The Fed goes full speed ahead on a policy that doesn’t work. Federal Reserve Vice Chairman Janet Yellin is rumored to be the successor to Chairman Ben Bernanke and proved her worthiness on Monday. Speaking before the AFL-CIO, she said, in effect, that the Fed policies were not producing more jobs, were weakening the currency, and were creating economic bubbles, so the Fed would continue with the same policies.
Three years ago, Yellin admitted that “…accommodative monetary policy could provide tinder for a buildup of leverage and excessive risk-taking in the financial system." In other words, QE can cause economic bubbles – which cause economic crises. And last week, as the Fed monetary policy headed toward a fiscal cliff, Yellin said “We have our foot not only on the gas but pressed to the floor.”
A Fed slowdown? But a couple other Fed officials have indicated that applying the brakes to the Fed’s printing presses isn’t a bad idea. Sandra Pianalto, President of the Cleveland Federal Reserve and James Bullard, President of the St. Louis Federal Reserve, both past supporters of QE have suggested that the time to slow the printing presses may be here. Speaking in Florida on Monday, Pianalto said (in typical Federal Reserve obfuscatory prose), “To minimize some of these risks, we could aim for a smaller-sized balance sheet than would otherwise occur if we were to maintain the current pace of asset purchases through the end of this year.”

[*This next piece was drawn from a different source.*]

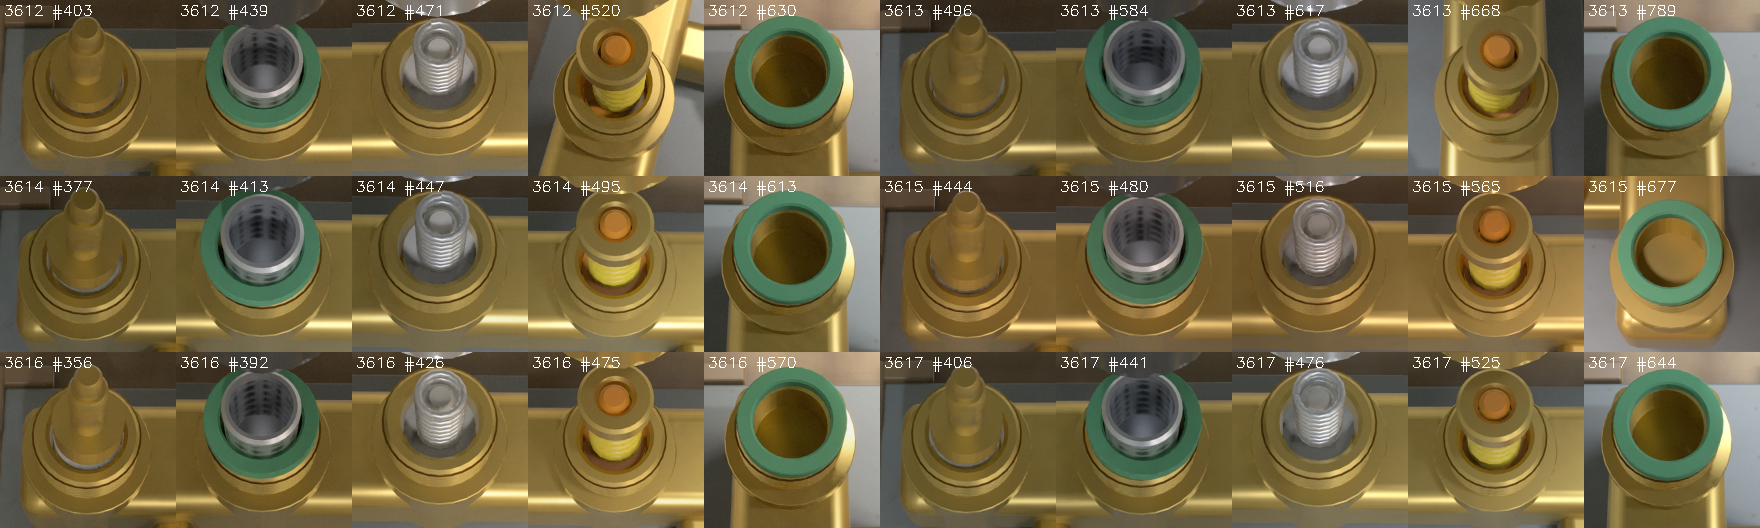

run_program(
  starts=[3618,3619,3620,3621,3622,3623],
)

Bullard, according to The Wall Street Journal, suggested that QE purchases be tied to the unemployment rate and for each tenth of a percent drop in the rate, the Fed would print $15 billion less. But Bullard knows that unemployment figures are notoriously inaccurate and to focus-in precisely on a tenth of a percent is ludicrous. So perhaps what he is saying is that we can begin to slow the printing presses, period.
Esther George, President of the Kansas City Federal Reserve and another voice in the wilderness, last month voted against the QE purchase of $85 billion (which, by the way, raised the Fed’s holdings to over $3 trillion). She said that “the continued high level of monetary accommodation increased the risks of future economic and financial imbalances and, over time, could cause an increase in long-term inflation expectations,” In other words, if we keep on doing what we’re doing, we could really screw things up.

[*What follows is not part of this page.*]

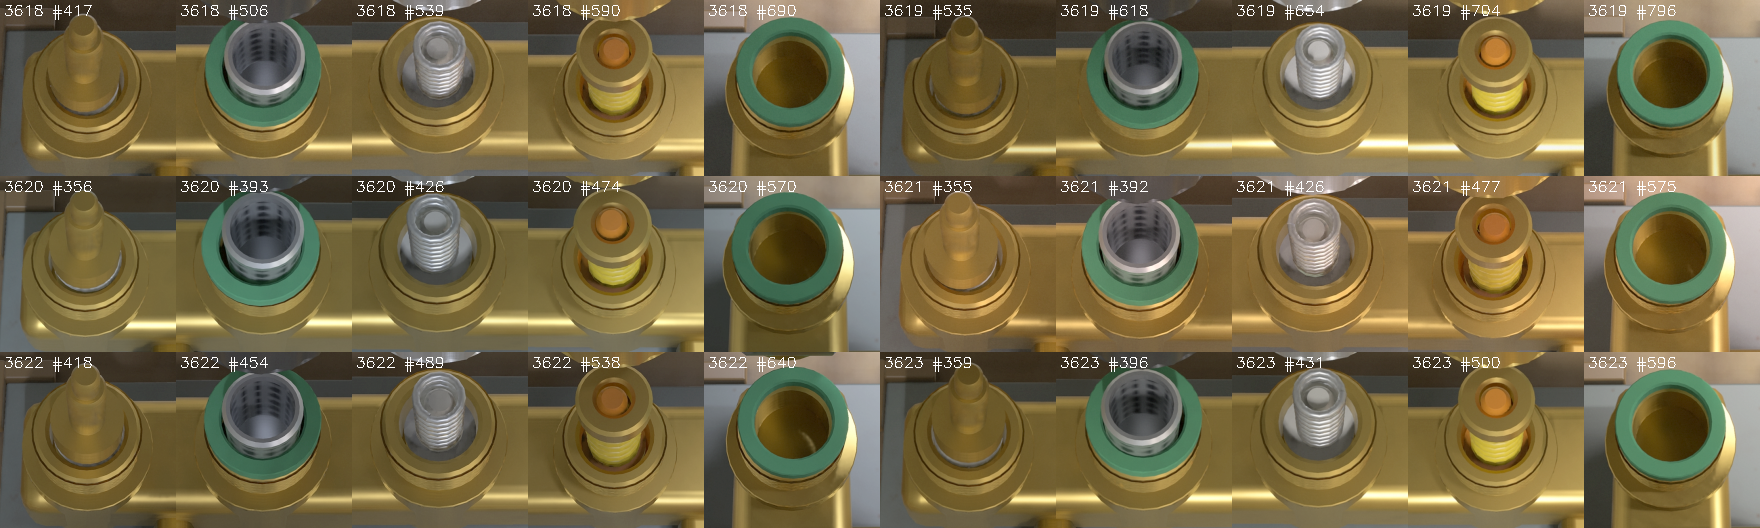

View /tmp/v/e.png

G20. Meanwhile, over in Moscow, the world financial mavens were meeting to pretend that they were straightening out the world monetary crisis. The G20 met and took specific steps to avoid criticizing Japan (which had publicly mused on the potential for weakening the yen). Since Japan is going to weaken the yen, the lack of criticism is, in effect, tacit approval. And if it’s good for Japan, who else is it good for? Everyone?
Japan struggles. Japan, as you may be aware, has been in economic doldrums for better than 20 years. It had built its post World War II economy largely on exports, which seem to work fine for a time. And then the comparative advantage that Japan held started to shift to other countries and, at the same time, the real estate bubble burst; and Japan entered into a slow growth and deflationary cycle. Added to these problems is the political instability of having eight prime ministers in the past seven years and soaring energy costs exacerbated by the Fukushima nuclear power plant disaster. To help itself out of the economic climate in which it finds itself, Japan has cut interest rates to near zero and increased taxes – neither has helped.

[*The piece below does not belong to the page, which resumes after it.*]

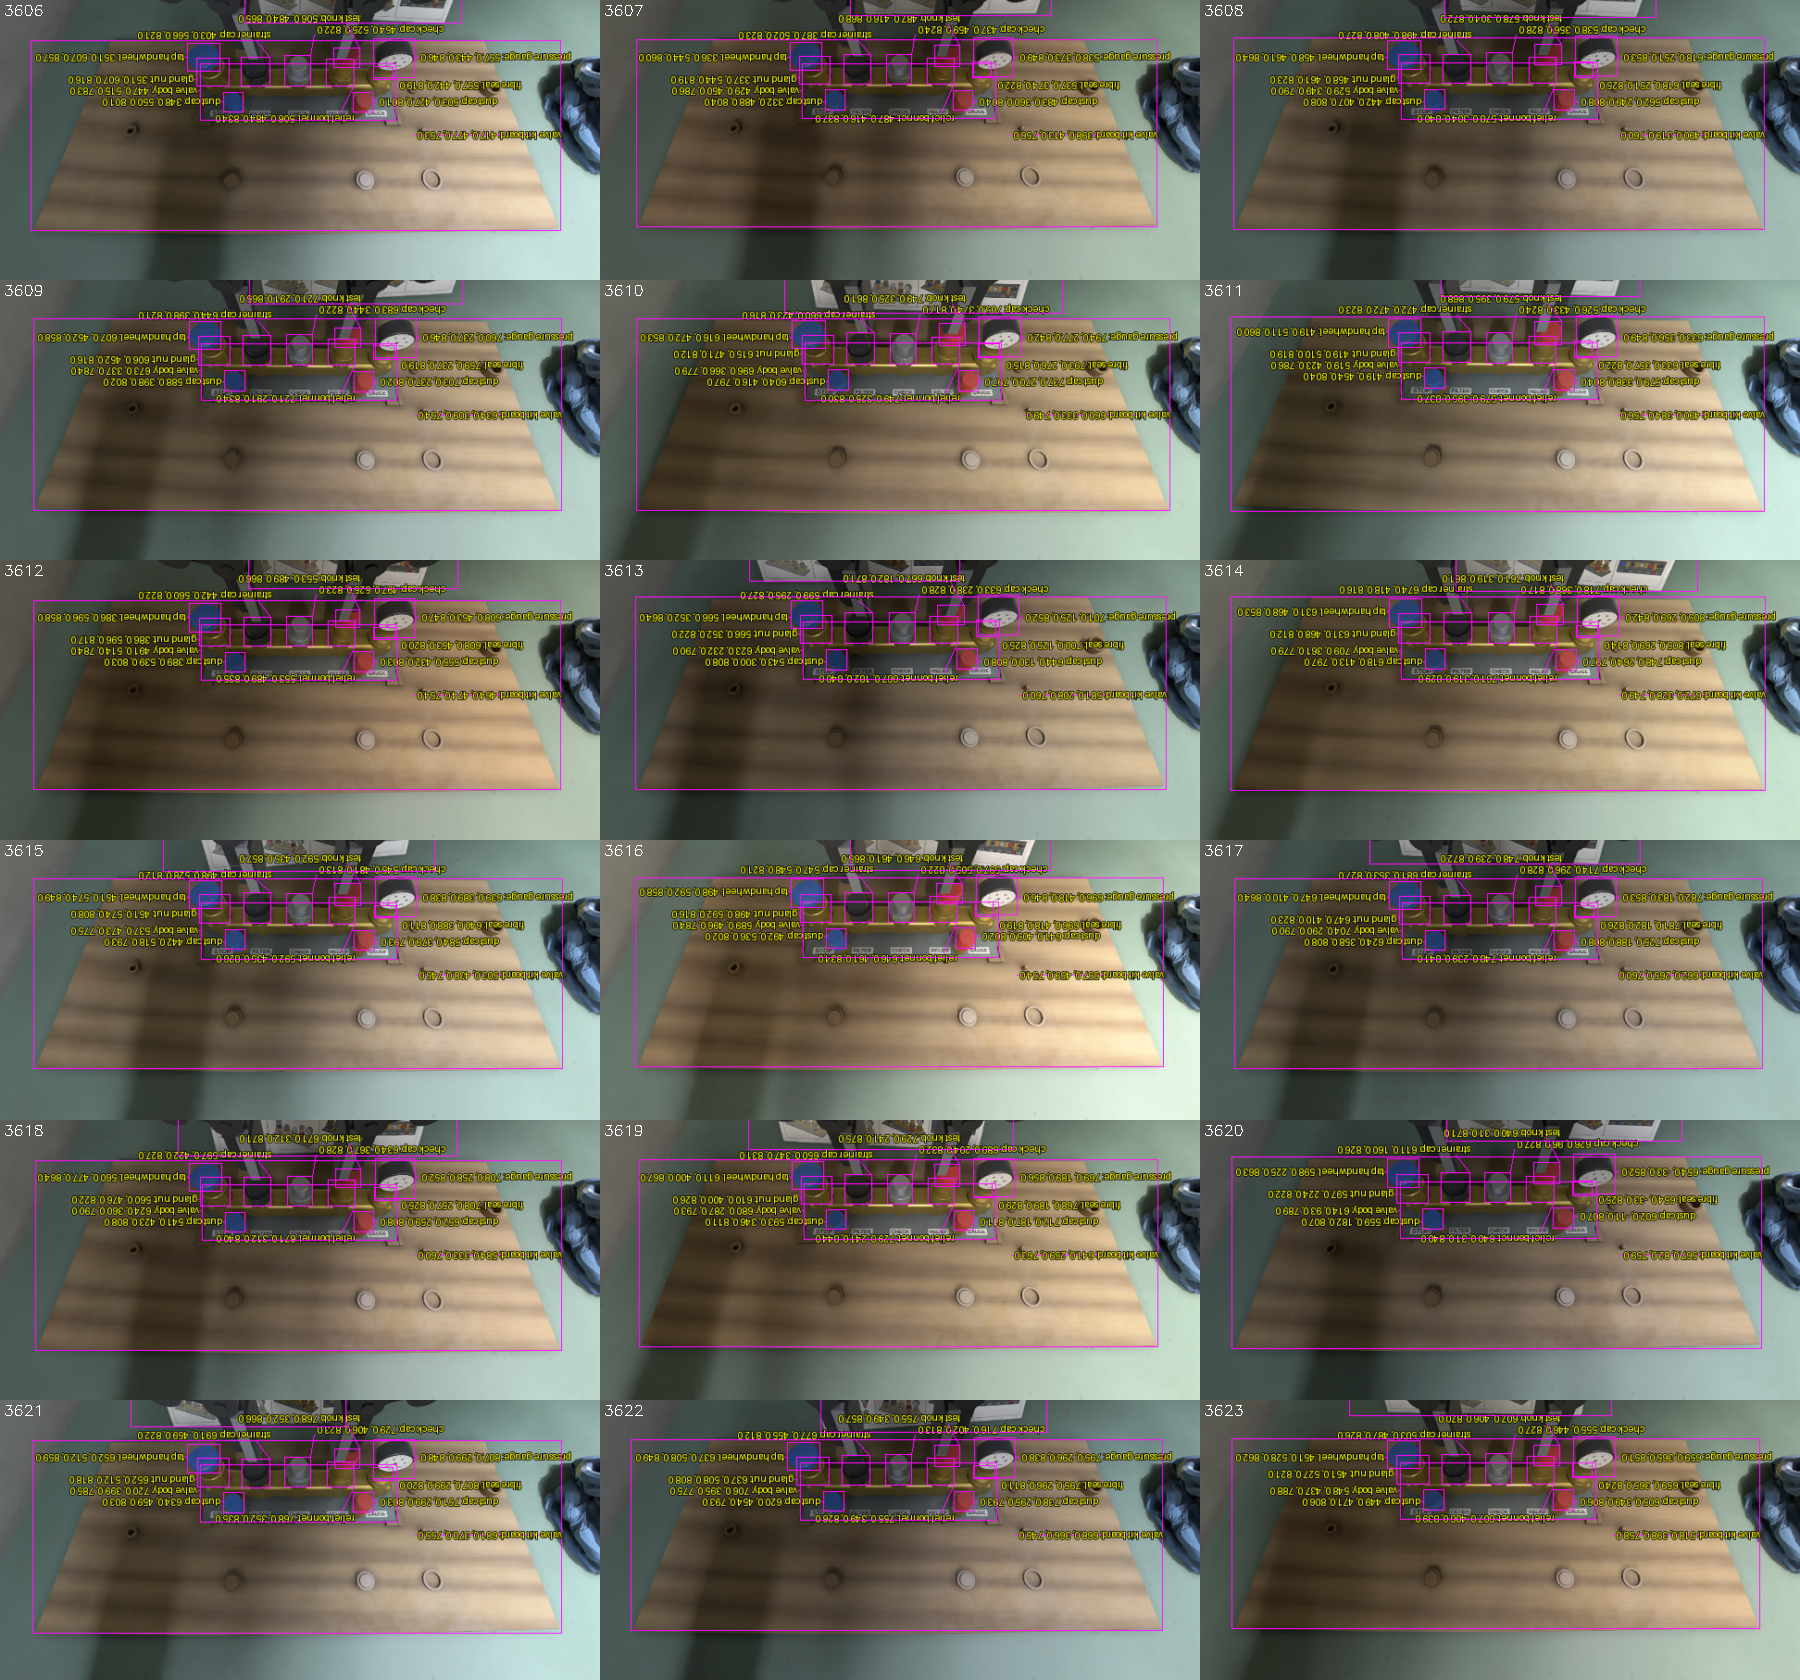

The new Japanese Prime Minister Shinzo Abe announced that his government would work with the Bank of Japan to increase the money supply and increase inflation to 2 percent per year. Of course, increasing inflation and the money supply means weakening the yen and driving down the cost of domestically produced goods. You know, if you change “Abe” to “Bernanke” and “Bank of Japan” to “Federal Reserve,” the story would be equally true, wouldn’t it?
The G20: Fed wannabes? Now the Moscow G20, led by the United States, the European Union and Japan, issued a statement saying that market forces -- and not direct manipulation -- should determine currency exchange rates. That sounds good except when the Bank of Japan, the Federal Reserve or the European Central Bank increases the currency supply and explicitly hikes inflation. In doing so, they strongly influence market forces, drive down the price of their currencies and create economic bubbles in other countries (such as Mexico and Turkey, for example, whose currencies are appreciating).
Remember, three years ago President Barack Obama said he had hopes “of doubling U.S. exports in the next five years,” – a task made infinitely easier by devaluing the dollar. In fact, Yellin last week said “For quite some period of time now the U.S. dollar has been depreciating very gradually in real terms and I think it has made a very substantial difference [in increasing exports and decreasing imports],"
The major economies of the world are kind of pretending that this isn’t happening, since they are all involved (or may be involved) to varying degrees through QE or other stimulus programs. They are also pretending that a currency war has not begun.
Whom do you trust? When you look at the machinations of the world’s financial masters, you kind of appreciate the motto that is inscribed on U.S. currency: In God we trust. There are certainly few others who can be trusted.
Quote without comment
Brazilian Finance Minister Guido Mantega, in an interview with Reuters last Monday in Moscow:” I think the most important discussion at the G20 will be the return of stimulus policies."